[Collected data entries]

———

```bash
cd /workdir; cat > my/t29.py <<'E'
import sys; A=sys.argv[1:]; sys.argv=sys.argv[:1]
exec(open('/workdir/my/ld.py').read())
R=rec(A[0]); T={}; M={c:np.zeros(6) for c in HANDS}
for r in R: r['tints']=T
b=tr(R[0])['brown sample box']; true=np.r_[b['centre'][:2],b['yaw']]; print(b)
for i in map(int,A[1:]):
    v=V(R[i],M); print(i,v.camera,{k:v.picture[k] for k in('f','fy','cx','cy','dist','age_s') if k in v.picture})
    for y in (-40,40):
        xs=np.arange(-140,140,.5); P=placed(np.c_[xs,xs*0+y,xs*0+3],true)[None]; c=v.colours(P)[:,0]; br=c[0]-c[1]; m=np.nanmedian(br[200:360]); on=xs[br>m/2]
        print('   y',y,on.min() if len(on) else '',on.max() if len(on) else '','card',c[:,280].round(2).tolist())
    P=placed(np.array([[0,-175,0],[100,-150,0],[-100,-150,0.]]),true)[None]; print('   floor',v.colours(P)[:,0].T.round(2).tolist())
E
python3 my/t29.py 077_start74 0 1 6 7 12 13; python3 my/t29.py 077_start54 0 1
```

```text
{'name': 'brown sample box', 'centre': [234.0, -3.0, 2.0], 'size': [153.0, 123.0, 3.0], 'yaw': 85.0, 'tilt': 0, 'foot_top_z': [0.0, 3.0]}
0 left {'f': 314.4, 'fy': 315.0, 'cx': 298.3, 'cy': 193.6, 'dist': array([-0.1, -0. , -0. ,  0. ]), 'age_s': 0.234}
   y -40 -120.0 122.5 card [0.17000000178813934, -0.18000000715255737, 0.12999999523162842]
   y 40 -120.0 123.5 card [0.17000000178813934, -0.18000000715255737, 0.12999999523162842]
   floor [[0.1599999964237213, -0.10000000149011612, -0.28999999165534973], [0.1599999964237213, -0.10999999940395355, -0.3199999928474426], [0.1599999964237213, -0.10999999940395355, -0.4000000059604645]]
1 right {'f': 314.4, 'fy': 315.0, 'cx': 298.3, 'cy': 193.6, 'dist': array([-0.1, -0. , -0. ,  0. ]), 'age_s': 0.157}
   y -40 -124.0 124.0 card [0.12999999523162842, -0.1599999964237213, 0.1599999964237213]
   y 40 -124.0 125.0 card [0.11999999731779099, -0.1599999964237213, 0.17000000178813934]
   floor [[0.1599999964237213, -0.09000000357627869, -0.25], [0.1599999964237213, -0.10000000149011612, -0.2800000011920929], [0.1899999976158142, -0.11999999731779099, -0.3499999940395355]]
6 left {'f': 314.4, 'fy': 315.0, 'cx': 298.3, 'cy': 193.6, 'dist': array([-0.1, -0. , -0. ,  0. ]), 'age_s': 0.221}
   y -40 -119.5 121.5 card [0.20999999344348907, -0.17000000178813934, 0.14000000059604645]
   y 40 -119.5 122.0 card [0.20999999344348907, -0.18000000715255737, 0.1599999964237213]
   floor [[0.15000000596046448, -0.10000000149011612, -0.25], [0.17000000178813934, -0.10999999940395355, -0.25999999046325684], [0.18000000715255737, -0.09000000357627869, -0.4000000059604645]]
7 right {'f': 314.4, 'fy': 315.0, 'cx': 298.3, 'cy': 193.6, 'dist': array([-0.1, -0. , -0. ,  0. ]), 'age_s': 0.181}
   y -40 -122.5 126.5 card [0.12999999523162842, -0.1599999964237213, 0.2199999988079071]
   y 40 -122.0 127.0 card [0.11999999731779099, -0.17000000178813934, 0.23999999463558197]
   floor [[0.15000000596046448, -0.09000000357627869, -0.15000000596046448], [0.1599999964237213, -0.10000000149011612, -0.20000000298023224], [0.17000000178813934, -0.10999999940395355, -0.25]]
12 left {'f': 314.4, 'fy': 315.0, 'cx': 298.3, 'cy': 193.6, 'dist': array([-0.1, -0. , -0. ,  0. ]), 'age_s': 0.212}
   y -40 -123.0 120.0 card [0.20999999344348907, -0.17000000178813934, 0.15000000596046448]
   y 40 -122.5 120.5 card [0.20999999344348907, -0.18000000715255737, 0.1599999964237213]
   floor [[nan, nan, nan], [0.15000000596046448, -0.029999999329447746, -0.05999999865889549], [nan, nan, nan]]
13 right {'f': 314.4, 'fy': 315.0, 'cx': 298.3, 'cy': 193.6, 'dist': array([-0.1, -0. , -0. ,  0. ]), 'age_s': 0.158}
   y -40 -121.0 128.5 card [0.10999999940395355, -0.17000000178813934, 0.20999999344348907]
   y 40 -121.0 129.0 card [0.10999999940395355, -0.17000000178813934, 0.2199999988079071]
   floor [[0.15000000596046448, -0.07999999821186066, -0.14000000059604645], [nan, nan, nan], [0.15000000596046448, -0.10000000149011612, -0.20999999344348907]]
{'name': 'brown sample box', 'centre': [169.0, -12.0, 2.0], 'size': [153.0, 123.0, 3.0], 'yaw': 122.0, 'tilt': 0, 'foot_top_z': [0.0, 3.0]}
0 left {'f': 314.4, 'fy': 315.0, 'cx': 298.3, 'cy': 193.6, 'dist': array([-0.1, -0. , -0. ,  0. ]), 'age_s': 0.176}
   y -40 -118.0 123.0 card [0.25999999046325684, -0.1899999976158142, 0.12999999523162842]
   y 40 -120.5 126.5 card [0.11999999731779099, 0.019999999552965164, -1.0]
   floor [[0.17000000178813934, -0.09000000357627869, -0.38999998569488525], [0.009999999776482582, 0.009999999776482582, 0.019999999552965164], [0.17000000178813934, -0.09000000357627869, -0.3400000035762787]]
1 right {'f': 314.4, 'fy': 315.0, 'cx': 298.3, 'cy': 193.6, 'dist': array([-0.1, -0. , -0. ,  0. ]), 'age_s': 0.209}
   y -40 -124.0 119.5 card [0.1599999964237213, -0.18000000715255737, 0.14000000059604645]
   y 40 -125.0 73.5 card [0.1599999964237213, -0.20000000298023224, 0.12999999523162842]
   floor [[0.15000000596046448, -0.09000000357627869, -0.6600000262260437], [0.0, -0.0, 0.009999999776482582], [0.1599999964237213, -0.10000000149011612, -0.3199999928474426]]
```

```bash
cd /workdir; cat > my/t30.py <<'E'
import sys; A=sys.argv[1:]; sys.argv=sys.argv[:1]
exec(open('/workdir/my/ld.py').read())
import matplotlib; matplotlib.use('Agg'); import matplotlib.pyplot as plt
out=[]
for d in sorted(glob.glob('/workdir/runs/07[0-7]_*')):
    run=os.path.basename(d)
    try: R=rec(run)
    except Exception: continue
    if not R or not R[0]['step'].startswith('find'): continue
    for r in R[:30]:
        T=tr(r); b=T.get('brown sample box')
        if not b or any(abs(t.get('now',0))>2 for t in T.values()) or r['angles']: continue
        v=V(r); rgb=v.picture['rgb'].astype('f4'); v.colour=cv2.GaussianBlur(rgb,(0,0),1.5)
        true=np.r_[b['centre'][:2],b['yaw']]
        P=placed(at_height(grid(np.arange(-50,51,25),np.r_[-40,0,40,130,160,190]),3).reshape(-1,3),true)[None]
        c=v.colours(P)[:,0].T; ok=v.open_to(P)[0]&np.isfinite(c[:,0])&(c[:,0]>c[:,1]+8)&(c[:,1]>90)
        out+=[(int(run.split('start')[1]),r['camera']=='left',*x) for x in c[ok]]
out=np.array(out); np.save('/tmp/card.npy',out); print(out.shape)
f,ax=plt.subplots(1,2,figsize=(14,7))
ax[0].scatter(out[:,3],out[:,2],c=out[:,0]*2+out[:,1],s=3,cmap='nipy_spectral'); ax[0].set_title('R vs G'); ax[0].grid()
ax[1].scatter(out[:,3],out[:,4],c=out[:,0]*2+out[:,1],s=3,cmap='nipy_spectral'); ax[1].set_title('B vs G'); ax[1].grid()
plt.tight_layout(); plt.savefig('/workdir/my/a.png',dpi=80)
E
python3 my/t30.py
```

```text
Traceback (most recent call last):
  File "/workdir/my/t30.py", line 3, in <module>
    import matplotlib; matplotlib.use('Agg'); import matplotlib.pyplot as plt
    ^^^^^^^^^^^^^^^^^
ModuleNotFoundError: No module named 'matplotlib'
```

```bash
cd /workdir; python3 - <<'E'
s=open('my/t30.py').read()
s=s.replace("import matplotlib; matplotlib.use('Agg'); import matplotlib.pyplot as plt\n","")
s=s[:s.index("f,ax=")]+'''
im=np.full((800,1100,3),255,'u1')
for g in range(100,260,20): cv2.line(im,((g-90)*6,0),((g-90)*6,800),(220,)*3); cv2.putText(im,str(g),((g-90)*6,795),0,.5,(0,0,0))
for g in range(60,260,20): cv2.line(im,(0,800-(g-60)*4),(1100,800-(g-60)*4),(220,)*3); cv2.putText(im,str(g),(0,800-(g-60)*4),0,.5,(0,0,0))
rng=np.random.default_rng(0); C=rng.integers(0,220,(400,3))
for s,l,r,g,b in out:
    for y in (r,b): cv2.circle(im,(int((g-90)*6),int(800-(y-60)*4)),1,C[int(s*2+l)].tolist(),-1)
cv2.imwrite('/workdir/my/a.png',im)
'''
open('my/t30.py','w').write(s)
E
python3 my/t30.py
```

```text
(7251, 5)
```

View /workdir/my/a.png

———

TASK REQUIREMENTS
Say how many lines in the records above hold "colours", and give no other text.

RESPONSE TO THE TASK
3